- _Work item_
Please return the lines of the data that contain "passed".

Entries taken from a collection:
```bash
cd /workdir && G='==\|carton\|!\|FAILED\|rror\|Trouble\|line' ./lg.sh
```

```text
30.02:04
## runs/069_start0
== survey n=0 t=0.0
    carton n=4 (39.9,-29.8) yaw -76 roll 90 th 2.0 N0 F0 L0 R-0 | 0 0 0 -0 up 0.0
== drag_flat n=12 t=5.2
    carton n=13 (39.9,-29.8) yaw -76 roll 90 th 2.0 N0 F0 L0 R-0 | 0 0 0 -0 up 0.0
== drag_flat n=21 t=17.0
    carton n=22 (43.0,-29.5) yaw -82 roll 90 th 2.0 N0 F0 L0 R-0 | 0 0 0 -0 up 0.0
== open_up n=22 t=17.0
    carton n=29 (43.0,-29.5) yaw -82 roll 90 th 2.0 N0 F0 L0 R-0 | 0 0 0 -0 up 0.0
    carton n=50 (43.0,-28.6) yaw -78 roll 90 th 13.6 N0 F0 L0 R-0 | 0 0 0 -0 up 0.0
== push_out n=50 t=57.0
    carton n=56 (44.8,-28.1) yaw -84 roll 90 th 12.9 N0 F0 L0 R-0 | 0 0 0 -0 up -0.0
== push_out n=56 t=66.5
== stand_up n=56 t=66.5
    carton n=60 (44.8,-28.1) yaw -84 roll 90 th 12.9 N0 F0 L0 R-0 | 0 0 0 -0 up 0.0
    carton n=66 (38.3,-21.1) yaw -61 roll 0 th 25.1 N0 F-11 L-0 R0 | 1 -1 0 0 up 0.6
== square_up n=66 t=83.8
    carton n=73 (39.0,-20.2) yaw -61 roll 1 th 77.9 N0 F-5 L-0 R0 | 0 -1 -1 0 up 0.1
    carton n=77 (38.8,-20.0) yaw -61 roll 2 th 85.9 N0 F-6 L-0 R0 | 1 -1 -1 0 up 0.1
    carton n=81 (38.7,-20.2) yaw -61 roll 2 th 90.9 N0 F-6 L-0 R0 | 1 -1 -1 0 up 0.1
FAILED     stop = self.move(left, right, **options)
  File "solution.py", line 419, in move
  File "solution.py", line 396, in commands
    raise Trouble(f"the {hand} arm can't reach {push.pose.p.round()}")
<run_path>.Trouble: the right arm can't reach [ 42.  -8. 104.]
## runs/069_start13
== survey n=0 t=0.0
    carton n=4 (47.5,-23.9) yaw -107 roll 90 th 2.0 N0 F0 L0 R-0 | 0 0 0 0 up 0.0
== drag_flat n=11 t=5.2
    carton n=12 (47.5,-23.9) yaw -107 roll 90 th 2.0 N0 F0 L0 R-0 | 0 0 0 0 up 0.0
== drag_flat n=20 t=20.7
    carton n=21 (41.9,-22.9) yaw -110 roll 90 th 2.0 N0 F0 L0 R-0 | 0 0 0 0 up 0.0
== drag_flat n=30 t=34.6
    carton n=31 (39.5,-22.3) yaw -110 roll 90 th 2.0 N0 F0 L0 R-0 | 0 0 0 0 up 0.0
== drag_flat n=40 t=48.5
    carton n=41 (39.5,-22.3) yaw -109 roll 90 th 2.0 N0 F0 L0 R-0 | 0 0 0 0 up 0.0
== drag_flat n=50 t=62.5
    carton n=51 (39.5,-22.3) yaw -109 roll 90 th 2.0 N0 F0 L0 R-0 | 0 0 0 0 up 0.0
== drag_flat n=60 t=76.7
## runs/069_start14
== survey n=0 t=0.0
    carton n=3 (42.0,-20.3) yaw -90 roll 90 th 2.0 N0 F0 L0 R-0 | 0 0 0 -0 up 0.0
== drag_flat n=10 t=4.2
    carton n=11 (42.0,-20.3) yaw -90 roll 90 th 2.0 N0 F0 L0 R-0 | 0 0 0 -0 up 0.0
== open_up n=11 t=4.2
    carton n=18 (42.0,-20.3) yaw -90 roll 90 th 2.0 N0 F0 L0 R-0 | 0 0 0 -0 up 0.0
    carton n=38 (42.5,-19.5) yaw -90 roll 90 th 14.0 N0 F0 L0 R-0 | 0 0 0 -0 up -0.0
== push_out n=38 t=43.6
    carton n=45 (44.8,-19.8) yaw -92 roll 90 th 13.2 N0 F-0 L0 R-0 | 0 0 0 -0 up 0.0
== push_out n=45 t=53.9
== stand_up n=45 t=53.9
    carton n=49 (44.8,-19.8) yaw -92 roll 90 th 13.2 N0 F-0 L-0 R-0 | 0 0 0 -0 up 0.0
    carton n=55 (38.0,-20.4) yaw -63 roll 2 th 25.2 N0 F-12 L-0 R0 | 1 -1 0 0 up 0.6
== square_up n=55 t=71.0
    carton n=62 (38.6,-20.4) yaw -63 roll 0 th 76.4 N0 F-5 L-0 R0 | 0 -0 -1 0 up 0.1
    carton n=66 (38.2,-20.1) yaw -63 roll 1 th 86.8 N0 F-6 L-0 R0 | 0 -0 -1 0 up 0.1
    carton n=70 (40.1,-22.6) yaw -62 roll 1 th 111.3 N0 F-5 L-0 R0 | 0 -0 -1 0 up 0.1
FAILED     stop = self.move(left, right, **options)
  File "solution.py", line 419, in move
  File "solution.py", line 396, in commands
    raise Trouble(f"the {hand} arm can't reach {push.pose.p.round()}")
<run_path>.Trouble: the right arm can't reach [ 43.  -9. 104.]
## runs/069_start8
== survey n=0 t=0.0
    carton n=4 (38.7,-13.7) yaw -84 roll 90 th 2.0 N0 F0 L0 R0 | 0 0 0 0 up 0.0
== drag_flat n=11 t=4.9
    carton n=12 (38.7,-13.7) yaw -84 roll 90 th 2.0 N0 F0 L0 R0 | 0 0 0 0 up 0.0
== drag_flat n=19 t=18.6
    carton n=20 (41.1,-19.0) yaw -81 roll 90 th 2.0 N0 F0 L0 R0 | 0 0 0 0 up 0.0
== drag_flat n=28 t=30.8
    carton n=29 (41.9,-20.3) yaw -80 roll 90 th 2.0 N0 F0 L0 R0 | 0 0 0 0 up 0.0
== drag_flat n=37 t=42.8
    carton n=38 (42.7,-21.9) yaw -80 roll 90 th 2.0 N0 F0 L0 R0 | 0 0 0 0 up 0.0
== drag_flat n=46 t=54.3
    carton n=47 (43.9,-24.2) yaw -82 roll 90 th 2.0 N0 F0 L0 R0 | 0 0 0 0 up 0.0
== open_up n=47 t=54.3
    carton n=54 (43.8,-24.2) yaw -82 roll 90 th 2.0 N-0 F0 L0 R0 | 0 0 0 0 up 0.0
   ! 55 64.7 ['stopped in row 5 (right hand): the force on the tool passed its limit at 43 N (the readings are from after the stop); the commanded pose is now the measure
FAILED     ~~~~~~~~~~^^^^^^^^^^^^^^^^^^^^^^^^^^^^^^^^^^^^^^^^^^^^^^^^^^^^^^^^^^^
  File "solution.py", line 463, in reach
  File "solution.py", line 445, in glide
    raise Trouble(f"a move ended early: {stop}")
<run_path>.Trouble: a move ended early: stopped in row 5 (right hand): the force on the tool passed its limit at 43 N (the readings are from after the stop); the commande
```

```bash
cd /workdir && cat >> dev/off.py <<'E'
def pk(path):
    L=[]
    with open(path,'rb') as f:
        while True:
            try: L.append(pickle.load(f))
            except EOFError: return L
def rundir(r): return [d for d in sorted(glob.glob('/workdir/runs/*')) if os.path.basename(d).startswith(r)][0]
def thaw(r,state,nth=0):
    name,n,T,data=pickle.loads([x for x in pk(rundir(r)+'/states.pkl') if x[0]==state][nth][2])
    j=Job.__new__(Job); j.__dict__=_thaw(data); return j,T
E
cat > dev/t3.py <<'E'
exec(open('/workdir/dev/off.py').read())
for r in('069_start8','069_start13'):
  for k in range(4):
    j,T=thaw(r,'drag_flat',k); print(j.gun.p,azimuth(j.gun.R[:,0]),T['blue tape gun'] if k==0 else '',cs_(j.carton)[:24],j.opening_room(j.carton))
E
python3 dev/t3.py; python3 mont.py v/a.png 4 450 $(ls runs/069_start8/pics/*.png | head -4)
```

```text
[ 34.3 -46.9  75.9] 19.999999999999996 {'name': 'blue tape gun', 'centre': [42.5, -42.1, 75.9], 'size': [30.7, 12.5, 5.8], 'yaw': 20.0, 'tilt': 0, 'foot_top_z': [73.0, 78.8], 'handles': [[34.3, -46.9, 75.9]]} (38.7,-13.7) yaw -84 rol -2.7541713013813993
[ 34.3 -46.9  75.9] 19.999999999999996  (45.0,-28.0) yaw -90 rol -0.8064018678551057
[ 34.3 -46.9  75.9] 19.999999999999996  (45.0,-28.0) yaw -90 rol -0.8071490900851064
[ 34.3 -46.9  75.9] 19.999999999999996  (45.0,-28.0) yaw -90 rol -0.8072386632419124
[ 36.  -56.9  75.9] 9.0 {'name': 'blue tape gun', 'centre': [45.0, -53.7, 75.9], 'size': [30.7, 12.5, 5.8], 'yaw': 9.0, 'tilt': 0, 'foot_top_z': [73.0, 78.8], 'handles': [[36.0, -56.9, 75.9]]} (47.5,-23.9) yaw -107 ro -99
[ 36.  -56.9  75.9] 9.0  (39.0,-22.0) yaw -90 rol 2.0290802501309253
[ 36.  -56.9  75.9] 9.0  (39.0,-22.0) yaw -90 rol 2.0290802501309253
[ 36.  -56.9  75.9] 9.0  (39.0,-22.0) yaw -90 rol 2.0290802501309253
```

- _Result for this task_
   ! 55 64.7 ['stopped in row 5 (right hand): the force on the tool passed its limit at 43 N (the readings are from after the stop); the commanded pose is now the measure
<run_path>.Trouble: a move ended early: stopped in row 5 (right hand): the force on the tool passed its limit at 43 N (the readings are from after the stop); the commande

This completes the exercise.